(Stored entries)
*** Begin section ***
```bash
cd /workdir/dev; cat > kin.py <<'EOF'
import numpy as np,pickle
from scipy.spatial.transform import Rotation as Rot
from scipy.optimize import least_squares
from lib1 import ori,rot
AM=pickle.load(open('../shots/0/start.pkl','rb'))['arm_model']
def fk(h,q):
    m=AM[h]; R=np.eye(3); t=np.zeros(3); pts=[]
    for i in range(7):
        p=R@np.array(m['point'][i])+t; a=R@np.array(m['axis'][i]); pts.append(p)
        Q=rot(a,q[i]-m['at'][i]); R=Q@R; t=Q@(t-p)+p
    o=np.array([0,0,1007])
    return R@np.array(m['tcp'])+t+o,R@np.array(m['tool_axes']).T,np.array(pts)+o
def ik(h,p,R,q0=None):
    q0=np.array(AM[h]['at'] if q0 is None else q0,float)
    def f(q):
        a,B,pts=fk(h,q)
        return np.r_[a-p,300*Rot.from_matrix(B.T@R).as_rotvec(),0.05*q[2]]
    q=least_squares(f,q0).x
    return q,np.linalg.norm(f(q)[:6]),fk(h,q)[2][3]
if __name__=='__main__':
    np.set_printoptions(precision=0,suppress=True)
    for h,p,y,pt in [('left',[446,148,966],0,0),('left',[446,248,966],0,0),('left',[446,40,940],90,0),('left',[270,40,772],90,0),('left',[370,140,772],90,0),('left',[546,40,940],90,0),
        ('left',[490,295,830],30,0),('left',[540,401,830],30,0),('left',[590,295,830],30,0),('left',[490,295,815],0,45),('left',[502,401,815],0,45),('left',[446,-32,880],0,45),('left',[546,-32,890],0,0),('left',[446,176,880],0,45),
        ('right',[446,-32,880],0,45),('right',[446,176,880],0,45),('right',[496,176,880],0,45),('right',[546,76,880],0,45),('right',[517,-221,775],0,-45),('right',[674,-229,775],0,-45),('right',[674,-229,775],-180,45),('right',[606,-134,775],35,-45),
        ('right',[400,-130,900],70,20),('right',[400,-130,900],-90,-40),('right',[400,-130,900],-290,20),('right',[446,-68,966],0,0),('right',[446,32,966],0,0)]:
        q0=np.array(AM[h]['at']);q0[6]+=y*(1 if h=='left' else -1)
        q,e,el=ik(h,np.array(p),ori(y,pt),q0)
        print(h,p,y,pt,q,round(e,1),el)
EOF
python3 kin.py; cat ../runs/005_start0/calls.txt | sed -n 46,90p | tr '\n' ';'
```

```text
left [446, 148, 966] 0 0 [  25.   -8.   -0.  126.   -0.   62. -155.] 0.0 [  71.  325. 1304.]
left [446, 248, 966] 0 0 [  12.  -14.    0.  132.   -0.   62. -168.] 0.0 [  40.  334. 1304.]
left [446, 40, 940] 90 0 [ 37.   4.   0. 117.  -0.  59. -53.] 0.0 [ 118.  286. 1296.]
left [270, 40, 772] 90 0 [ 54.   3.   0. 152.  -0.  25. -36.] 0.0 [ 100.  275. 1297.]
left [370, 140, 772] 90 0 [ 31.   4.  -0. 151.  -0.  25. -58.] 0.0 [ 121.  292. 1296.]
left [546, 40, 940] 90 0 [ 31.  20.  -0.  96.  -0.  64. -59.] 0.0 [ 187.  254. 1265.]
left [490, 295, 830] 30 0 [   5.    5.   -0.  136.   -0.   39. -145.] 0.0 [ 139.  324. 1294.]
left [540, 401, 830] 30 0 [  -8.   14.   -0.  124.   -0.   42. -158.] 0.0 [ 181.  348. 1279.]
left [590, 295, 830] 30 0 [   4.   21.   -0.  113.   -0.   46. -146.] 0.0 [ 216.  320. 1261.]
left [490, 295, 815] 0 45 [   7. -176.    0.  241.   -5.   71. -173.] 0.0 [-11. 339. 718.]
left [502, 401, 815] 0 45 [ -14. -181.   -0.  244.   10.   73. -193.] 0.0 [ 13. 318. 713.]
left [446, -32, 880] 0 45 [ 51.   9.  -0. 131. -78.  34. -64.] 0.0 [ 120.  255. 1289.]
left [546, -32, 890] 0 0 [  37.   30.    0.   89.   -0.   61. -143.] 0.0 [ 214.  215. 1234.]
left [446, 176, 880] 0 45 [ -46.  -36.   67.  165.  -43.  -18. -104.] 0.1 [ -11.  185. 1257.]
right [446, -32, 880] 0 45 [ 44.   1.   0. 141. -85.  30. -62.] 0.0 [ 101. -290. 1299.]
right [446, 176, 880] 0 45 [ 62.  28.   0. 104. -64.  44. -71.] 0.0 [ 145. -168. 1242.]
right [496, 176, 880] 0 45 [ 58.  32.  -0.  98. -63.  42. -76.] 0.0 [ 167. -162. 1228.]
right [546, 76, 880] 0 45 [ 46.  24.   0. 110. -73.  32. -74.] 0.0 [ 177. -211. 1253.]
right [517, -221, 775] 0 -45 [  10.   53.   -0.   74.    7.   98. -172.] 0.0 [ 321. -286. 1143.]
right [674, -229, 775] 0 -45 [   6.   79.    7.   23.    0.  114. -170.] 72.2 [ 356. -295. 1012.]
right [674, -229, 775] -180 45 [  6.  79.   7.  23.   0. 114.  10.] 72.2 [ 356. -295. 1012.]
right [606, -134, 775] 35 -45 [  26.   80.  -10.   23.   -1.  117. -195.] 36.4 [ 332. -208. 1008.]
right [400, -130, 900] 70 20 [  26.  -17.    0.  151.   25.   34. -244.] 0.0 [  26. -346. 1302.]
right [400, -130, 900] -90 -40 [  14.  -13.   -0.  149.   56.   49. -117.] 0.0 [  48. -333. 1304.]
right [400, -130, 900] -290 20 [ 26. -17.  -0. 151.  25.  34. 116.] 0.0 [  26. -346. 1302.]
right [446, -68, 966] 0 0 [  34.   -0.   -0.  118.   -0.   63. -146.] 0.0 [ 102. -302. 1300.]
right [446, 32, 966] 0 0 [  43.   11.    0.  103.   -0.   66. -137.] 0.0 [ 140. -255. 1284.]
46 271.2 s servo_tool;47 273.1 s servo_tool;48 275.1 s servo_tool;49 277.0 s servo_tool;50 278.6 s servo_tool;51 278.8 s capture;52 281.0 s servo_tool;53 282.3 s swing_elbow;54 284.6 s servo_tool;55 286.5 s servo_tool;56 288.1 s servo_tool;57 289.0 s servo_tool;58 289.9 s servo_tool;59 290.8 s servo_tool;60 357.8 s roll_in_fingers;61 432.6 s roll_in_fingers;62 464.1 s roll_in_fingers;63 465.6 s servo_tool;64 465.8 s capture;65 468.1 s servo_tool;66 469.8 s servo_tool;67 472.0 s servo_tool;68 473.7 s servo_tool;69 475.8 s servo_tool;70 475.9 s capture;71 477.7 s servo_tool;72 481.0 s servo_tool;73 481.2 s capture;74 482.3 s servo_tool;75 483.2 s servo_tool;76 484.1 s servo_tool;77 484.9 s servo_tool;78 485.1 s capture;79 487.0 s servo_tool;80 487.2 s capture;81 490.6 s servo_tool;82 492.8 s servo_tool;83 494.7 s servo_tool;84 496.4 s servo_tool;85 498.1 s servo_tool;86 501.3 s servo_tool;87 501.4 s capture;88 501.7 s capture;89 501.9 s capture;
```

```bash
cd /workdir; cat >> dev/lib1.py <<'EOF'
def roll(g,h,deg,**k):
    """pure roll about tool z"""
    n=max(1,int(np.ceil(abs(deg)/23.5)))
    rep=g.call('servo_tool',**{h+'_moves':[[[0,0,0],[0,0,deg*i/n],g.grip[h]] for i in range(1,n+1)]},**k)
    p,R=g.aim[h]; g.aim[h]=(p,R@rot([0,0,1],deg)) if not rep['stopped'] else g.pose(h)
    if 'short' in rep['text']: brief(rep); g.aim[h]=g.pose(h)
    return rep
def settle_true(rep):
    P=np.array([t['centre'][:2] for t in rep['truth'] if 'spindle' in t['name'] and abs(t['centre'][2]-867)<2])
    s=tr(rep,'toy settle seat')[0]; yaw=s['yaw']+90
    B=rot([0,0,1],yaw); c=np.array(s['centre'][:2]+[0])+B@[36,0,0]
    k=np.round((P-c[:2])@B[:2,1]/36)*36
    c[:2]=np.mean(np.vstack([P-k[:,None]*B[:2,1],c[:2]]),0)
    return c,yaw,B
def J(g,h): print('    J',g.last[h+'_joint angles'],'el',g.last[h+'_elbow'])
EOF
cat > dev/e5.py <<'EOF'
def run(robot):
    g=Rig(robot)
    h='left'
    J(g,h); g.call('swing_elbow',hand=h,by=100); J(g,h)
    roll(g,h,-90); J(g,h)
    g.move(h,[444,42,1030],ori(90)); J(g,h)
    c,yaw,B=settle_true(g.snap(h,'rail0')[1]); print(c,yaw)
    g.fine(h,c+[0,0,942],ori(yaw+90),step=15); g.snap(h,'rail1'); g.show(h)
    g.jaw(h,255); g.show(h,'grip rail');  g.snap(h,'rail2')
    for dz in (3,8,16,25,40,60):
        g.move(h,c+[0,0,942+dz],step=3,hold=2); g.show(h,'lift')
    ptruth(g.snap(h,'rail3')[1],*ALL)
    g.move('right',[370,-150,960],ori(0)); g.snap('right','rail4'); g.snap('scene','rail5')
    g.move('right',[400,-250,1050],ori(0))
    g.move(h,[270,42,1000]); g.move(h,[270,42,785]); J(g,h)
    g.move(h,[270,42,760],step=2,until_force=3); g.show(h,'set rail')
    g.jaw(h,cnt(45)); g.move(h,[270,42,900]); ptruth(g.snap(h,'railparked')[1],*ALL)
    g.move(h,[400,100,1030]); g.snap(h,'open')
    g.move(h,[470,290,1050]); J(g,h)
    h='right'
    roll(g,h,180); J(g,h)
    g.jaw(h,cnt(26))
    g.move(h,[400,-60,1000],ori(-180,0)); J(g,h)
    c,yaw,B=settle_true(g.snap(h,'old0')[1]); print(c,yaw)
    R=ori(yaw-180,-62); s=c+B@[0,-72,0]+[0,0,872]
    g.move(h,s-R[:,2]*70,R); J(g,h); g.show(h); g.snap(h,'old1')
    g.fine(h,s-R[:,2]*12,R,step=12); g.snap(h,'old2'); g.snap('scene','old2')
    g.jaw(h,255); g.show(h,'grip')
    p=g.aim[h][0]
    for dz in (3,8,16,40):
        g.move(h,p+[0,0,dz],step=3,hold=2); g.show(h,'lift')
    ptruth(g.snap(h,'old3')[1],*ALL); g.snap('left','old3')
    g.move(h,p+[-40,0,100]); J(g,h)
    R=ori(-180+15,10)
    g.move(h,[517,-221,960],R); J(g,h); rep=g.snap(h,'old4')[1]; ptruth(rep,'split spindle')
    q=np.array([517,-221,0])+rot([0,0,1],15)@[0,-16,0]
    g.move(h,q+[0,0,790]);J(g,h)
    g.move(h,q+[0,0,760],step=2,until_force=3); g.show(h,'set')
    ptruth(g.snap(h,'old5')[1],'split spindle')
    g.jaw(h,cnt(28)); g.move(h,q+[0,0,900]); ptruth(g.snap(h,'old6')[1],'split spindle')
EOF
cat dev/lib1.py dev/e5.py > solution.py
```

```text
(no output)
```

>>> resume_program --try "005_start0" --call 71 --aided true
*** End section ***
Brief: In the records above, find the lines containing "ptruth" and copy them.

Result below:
    ptruth(g.snap(h,'rail3')[1],*ALL)
    g.jaw(h,cnt(45)); g.move(h,[270,42,900]); ptruth(g.snap(h,'railparked')[1],*ALL)
    ptruth(g.snap(h,'old3')[1],*ALL); g.snap('left','old3')
    g.move(h,[517,-221,960],R); J(g,h); rep=g.snap(h,'old4')[1]; ptruth(rep,'split spindle')
    ptruth(g.snap(h,'old5')[1],'split spindle')
    g.jaw(h,cnt(28)); g.move(h,q+[0,0,900]); ptruth(g.snap(h,'old6')[1],'split spindle')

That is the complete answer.